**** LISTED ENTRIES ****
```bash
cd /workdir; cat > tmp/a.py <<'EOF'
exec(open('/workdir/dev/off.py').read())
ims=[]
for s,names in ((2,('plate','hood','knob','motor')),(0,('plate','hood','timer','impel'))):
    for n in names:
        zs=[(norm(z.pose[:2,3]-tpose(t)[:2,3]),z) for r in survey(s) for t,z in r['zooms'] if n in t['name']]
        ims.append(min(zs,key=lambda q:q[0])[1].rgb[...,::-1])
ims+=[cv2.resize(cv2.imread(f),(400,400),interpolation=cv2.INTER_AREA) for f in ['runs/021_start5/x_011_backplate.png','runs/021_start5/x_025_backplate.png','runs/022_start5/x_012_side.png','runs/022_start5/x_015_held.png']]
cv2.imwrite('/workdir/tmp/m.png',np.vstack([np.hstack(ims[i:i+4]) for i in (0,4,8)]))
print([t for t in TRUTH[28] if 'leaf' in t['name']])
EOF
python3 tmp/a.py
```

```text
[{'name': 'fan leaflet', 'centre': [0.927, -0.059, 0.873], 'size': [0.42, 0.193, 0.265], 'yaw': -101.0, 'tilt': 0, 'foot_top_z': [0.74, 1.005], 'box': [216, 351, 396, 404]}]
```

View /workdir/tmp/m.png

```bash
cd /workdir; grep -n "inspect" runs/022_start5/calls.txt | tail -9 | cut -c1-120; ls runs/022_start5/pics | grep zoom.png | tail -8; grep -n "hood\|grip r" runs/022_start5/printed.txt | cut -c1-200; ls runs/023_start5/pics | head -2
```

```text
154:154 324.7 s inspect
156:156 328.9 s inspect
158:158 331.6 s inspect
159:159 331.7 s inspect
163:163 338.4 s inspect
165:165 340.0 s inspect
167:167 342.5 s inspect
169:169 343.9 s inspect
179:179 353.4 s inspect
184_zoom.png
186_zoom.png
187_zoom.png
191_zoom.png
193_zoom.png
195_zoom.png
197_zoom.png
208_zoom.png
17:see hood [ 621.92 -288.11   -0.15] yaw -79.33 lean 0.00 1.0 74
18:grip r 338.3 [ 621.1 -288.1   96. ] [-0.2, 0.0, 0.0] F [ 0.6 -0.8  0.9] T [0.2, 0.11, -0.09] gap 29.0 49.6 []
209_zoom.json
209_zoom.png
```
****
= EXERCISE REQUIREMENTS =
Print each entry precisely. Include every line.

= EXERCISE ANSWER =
```bash
cd /workdir; cat > tmp/a.py <<'EOF'
exec(open('/workdir/dev/off.py').read())
ims=[]
for s,names in ((2,('plate','hood','knob','motor')),(0,('plate','hood','timer','impel'))):
    for n in names:
        zs=[(norm(z.pose[:2,3]-tpose(t)[:2,3]),z) for r in survey(s) for t,z in r['zooms'] if n in t['name']]
        ims.append(min(zs,key=lambda q:q[0])[1].rgb[...,::-1])
ims+=[cv2.resize(cv2.imread(f),(400,400),interpolation=cv2.INTER_AREA) for f in ['runs/021_start5/x_011_backplate.png','runs/021_start5/x_025_backplate.png','runs/022_start5/x_012_side.png','runs/022_start5/x_015_held.png']]
cv2.imwrite('/workdir/tmp/m.png',np.vstack([np.hstack(ims[i:i+4]) for i in (0,4,8)]))
print([t for t in TRUTH[28] if 'leaf' in t['name']])
EOF
python3 tmp/a.py
```

```text
[{'name': 'fan leaflet', 'centre': [0.927, -0.059, 0.873], 'size': [0.42, 0.193, 0.265], 'yaw': -101.0, 'tilt': 0, 'foot_top_z': [0.74, 1.005], 'box': [216, 351, 396, 404]}]
```

View /workdir/tmp/m.png

```bash
cd /workdir; grep -n "inspect" runs/022_start5/calls.txt | tail -9 | cut -c1-120; ls runs/022_start5/pics | grep zoom.png | tail -8; grep -n "hood\|grip r" runs/022_start5/printed.txt | cut -c1-200; ls runs/023_start5/pics | head -2
```

```text
154:154 324.7 s inspect
156:156 328.9 s inspect
158:158 331.6 s inspect
159:159 331.7 s inspect
163:163 338.4 s inspect
165:165 340.0 s inspect
167:167 342.5 s inspect
169:169 343.9 s inspect
179:179 353.4 s inspect
184_zoom.png
186_zoom.png
187_zoom.png
191_zoom.png
193_zoom.png
195_zoom.png
197_zoom.png
208_zoom.png
17:see hood [ 621.92 -288.11   -0.15] yaw -79.33 lean 0.00 1.0 74
18:grip r 338.3 [ 621.1 -288.1   96. ] [-0.2, 0.0, 0.0] F [ 0.6 -0.8  0.9] T [0.2, 0.11, -0.09] gap 29.0 49.6 []
209_zoom.json
209_zoom.png
```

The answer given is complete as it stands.